Few authors are better qualified to usher in All Hallow’s Eve and October itself than Ray Bradbury. Quite a few of his short stories and even some of his novels revolve around the holiday, and many more tales are evocative of that autumnal chill in the air. And so, whether that autumnal chill is present or not, today’s vintage spotlight turns to Bradbury’s seminal short story collection, ‘The October Country.’
Ray was at home in various genres, but if you dig his weirder, more macabre tendencies, this is the volume for you. Malevolent winds, mysterious upstairs neighbors, supernatural families, and a lethal newborn are all found here. The dark vibe is to be expected, considering these stories originated in the pages of pulp magazines like ‘Weird Tales’. Beautifully written, they may not be among Ray’s most respected work, but they’re typical of his boundless imagination and frequently unsettling. This is one of his earliest collections, published in 1955, and in truth is mostly a repackaging (with some revisions) of tales from ‘Dark Carnival’, his very first book, which was released under August Derleth and Donald Wandrei’s small press publishing venture, Arkham House.

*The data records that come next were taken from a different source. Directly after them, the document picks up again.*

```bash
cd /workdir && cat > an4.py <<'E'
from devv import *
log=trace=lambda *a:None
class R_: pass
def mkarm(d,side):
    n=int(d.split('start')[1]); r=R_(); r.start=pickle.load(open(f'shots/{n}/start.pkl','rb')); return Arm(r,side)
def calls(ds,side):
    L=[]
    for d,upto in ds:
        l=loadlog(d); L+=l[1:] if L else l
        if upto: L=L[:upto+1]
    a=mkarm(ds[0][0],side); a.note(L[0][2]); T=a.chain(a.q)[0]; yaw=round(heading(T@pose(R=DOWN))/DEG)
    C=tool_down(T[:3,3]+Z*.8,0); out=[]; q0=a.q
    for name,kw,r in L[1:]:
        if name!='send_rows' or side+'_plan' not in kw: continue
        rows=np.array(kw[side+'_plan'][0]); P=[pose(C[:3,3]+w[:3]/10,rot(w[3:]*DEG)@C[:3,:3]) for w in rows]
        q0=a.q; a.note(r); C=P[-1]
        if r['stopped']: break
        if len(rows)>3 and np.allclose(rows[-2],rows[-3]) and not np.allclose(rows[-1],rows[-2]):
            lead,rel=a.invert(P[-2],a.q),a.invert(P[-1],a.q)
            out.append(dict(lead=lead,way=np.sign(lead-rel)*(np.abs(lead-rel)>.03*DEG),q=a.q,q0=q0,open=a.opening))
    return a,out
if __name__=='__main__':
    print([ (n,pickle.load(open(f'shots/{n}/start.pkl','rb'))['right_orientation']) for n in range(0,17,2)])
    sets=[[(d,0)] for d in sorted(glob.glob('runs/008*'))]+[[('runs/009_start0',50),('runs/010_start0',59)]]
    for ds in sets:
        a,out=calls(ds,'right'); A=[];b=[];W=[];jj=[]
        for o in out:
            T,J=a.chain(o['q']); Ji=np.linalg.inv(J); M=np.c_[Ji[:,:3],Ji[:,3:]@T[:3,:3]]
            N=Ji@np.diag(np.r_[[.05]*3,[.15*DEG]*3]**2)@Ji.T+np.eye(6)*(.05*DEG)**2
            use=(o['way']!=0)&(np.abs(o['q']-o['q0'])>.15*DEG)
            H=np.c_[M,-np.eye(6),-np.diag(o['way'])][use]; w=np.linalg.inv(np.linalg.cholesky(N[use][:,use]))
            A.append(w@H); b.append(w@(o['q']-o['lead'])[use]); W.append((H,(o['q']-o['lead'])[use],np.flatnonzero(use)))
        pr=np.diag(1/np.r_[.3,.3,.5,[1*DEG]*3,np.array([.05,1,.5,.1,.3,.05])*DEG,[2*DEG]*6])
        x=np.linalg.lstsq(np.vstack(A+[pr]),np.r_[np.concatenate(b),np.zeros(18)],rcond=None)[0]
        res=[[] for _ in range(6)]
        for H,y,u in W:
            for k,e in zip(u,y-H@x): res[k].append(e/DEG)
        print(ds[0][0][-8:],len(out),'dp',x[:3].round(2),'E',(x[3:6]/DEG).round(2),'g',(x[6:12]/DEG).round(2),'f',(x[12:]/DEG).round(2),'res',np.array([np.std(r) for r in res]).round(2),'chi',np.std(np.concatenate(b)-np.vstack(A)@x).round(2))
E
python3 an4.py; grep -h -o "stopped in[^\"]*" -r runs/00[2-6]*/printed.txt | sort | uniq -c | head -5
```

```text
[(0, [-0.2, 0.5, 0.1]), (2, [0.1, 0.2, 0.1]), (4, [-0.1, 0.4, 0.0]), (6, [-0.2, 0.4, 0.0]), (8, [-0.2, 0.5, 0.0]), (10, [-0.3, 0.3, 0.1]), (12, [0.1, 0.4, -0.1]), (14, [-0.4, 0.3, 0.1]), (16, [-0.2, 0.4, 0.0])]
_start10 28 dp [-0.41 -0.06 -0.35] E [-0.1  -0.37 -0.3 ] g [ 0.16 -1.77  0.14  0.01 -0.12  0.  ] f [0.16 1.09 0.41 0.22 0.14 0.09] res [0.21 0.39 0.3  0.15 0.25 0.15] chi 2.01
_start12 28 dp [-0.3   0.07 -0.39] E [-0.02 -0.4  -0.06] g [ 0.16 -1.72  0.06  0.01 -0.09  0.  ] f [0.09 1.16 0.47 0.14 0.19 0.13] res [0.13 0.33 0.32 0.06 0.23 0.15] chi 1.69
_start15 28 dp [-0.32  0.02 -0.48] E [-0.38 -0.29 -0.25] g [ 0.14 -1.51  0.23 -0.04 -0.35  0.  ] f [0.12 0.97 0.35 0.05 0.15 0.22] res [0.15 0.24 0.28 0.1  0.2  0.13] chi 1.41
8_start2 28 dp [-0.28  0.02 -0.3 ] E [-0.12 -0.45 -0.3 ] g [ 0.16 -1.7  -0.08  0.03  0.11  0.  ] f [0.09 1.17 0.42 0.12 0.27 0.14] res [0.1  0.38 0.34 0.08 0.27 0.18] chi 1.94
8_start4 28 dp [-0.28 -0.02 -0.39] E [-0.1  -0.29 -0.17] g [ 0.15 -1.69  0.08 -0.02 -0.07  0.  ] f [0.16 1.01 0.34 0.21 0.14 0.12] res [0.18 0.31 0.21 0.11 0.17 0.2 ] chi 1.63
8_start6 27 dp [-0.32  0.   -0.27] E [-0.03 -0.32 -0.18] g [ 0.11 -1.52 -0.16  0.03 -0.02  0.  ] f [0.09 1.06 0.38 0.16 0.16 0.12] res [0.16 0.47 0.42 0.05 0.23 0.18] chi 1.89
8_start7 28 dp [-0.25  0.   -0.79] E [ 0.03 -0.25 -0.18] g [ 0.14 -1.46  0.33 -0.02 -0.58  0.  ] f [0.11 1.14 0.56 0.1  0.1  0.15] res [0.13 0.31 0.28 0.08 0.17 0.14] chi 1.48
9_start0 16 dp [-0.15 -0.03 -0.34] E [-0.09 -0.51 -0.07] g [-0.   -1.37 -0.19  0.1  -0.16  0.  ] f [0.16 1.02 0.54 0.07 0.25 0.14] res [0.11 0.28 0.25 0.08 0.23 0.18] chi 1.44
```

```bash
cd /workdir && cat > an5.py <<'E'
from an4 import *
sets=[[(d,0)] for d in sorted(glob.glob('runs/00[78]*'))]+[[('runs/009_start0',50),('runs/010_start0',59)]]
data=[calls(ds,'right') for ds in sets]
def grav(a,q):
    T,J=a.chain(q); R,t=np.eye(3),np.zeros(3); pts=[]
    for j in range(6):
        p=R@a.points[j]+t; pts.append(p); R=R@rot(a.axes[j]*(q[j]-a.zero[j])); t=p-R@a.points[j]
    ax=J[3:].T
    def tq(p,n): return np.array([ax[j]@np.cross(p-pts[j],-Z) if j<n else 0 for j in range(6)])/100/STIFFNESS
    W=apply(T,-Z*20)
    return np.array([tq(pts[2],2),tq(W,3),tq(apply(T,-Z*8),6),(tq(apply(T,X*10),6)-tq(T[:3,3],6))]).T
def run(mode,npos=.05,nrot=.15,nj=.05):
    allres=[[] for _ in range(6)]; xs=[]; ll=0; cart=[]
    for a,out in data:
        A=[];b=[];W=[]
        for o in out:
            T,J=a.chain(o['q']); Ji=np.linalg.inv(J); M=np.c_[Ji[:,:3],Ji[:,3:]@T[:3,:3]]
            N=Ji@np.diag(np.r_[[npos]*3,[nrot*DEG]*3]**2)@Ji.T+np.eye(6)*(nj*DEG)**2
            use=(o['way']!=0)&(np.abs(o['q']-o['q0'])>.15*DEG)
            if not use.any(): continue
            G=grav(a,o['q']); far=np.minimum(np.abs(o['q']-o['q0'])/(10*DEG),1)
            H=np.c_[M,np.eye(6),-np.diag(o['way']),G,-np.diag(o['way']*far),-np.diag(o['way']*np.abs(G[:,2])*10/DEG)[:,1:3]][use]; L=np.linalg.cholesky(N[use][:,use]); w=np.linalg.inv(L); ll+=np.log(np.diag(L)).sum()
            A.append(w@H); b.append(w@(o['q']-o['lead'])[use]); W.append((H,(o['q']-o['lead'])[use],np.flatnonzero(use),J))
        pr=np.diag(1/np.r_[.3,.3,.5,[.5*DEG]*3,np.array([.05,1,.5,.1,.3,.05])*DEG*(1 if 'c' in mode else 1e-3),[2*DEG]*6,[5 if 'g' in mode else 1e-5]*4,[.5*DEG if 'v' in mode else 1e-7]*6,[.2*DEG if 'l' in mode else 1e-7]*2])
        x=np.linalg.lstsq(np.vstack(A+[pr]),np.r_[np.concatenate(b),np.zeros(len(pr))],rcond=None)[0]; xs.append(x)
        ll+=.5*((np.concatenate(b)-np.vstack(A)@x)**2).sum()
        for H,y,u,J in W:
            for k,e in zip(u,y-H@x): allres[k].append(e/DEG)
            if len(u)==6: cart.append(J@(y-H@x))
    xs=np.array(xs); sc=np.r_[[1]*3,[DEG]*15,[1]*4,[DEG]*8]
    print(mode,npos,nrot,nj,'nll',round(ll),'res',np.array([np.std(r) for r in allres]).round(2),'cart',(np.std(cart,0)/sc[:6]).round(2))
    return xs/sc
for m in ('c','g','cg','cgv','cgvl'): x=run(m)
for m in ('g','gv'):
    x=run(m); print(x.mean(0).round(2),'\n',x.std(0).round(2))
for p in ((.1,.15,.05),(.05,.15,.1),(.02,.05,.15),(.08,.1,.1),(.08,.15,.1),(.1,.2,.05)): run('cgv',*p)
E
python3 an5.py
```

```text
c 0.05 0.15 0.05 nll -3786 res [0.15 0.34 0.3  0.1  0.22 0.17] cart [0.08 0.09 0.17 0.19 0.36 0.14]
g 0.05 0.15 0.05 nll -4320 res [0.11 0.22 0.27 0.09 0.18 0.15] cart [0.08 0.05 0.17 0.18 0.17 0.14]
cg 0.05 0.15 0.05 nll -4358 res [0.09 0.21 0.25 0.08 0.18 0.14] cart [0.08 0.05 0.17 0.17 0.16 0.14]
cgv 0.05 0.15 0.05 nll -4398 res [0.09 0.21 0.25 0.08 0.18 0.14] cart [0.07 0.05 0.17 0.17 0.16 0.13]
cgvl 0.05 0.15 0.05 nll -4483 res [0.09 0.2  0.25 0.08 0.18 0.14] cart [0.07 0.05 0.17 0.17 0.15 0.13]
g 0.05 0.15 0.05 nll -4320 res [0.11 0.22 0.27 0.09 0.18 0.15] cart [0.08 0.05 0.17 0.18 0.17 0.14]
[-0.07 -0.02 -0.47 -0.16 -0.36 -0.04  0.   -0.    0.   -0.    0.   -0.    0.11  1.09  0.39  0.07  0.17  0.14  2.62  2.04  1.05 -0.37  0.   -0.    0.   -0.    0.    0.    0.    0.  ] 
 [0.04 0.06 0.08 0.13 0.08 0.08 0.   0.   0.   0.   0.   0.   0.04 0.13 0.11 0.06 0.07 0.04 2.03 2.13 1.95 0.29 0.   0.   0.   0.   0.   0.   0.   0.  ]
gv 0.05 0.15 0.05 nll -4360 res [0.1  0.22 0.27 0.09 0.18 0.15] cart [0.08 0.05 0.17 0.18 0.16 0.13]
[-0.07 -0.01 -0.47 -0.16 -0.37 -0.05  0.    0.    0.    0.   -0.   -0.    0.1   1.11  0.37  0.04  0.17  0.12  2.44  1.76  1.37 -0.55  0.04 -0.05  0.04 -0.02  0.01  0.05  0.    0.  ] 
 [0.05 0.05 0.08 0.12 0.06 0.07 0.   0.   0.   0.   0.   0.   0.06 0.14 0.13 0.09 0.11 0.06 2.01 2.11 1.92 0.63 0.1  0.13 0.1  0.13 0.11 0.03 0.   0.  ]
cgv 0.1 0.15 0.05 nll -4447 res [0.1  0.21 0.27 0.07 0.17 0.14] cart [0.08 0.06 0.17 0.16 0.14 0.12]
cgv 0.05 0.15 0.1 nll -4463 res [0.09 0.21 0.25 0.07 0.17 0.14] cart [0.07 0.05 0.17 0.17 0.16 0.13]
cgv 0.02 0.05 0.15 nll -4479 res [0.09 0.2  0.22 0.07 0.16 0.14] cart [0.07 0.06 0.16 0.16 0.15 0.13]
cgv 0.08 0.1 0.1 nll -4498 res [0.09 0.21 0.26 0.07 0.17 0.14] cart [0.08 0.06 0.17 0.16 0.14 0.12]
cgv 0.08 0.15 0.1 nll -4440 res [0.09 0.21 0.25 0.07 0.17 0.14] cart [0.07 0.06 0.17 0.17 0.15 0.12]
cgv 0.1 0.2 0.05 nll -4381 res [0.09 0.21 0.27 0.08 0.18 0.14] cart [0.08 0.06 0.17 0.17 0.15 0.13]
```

For me, Bradbury was a gateway author. In his short story ‘The Exiles’ (found, among other places, in his excellent collection ‘The Illustrated Man’), he name-drops authors I had never heard of at the time: Bierce, Blackwood, Lovecraft, Asquith. This single tale sent me in new directions, searching for the creators that Bradbury respected, and finding an entirely new and ever-widening world of strange fiction that I still explore today. Even if you’re not ready for quite such an epic journey, you should give these unusual and eerie stories a chance. Halloween is coming.